SCOPELLITI: NELLA SOLITUDINE, LIBERO, ONESTO E CORAGGIOSO

DI LUCA SOLDI

 

 

« Il giudice è quindi solo, solo con le menzogne cui ha creduto, le verità che gli sono sfuggite, solo con la fede cui si è spesso aggrappato come naufrago, solo con il pianto di un innocente e con la perfidia e la protervia dei malvagi. Ma il buon giudice, nella sua solitudine, deve essere libero, onesto e coraggioso. »

Antonino Scopelliti, giudice, uomo di legge viene assassinato il 9 agosto del ‘91, da mafia, ‘Ndrangheta e (volendo pensare male) poteri occulti disturbati dal suo impegno.

Lo ricordiamo anche perché impegnato nelle indagini sulla strage del treno 904 per quell’attentato dinamitardo che avvenne il 23 dicembre 1984 nella Grande Galleria dell’Appennino, subito dopo la stazione di Vernio.

Su quel treno, carico di viaggiatori, persero la vita 16 persone e decine furono i feriti.

Per questo processo, che si concluse in Cassazione nel marzo del 1991, il procuratore Scopelliti aveva chiesto la conferma degli ergastoli inferti al boss della mafia Pippo Calò e a Guido Cercola, nonché l’annullamento delle assoluzioni di secondo grado per altri mafiosi. Il collegio giudicante della Prima sezione penale della Cassazione, presieduto da Corrado Carnevale, rigettò la richiesta della pubblica accusa, assolvendo Calò e rinviando tutto a nuovo giudizio.

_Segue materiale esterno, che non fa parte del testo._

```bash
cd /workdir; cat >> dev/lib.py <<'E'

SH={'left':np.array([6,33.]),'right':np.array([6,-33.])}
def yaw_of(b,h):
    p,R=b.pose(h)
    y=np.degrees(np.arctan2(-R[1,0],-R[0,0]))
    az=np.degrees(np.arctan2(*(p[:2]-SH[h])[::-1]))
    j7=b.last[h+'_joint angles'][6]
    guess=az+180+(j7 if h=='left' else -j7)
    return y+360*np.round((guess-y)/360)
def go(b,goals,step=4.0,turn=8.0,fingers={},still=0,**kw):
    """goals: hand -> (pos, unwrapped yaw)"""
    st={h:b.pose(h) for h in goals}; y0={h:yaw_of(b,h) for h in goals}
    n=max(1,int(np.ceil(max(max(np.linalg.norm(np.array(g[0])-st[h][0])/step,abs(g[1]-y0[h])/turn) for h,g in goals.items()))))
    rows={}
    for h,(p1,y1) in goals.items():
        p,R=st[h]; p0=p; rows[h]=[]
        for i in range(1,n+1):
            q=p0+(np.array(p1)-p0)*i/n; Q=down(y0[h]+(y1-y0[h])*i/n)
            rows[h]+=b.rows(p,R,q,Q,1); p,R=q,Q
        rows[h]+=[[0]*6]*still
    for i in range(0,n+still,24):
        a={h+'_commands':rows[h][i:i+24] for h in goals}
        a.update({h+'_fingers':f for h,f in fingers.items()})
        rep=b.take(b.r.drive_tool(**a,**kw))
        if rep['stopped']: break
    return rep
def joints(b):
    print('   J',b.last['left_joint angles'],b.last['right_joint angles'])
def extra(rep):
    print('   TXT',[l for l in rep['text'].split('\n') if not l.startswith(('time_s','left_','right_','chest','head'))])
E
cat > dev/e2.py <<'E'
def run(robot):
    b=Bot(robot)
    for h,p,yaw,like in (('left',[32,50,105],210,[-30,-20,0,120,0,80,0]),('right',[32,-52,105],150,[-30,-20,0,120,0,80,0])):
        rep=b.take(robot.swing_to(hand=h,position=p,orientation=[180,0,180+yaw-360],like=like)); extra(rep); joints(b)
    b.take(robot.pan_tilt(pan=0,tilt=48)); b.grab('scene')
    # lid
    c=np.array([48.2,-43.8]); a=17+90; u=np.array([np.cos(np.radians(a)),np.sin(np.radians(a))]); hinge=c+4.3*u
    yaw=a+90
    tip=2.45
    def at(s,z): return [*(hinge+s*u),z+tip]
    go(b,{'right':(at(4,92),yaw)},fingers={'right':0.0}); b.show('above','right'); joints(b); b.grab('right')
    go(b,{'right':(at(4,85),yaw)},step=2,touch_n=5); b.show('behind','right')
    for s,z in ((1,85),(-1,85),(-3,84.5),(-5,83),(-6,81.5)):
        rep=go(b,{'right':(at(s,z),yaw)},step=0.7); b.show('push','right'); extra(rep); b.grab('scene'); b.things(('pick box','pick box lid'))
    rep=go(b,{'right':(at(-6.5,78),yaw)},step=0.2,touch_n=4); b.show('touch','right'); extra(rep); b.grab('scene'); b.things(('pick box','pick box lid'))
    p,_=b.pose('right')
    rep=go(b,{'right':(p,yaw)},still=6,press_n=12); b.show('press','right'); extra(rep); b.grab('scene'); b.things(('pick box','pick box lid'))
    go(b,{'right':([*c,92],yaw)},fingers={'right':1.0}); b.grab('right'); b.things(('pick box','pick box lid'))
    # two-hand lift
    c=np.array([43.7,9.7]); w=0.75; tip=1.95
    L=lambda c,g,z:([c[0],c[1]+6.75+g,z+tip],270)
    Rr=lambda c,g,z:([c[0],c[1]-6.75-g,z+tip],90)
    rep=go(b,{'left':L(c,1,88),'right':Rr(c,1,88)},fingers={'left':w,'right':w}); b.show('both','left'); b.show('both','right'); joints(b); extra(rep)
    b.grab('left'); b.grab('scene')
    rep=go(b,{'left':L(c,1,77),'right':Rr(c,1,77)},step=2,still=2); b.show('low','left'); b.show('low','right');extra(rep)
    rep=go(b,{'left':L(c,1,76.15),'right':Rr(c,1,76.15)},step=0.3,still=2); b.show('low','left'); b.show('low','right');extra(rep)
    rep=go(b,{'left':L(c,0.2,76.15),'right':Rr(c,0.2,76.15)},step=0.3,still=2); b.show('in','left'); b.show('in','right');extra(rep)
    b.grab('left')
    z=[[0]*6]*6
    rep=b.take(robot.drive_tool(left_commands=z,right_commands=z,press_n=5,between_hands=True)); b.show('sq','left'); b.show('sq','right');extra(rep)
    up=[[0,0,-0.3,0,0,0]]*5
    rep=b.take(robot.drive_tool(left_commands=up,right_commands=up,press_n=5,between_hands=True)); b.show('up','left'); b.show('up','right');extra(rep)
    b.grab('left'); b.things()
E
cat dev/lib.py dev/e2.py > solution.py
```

Scopelliti rappresentò, la pubblica accusa anche nel caso Moro, durante il primo processo, al sequestro dell’Achille Lauro, alla Strage di Piazza Fontana.

Per mettere fine al suo impegno venne assassinato il 9 agosto 1991, mentre era in vacanza in Calabria, sua terra d’origine, in località Piale, nella frazione di Villa San Giovanni, sulla strada provinciale tra Villa San Giovanni e Campo Calabro.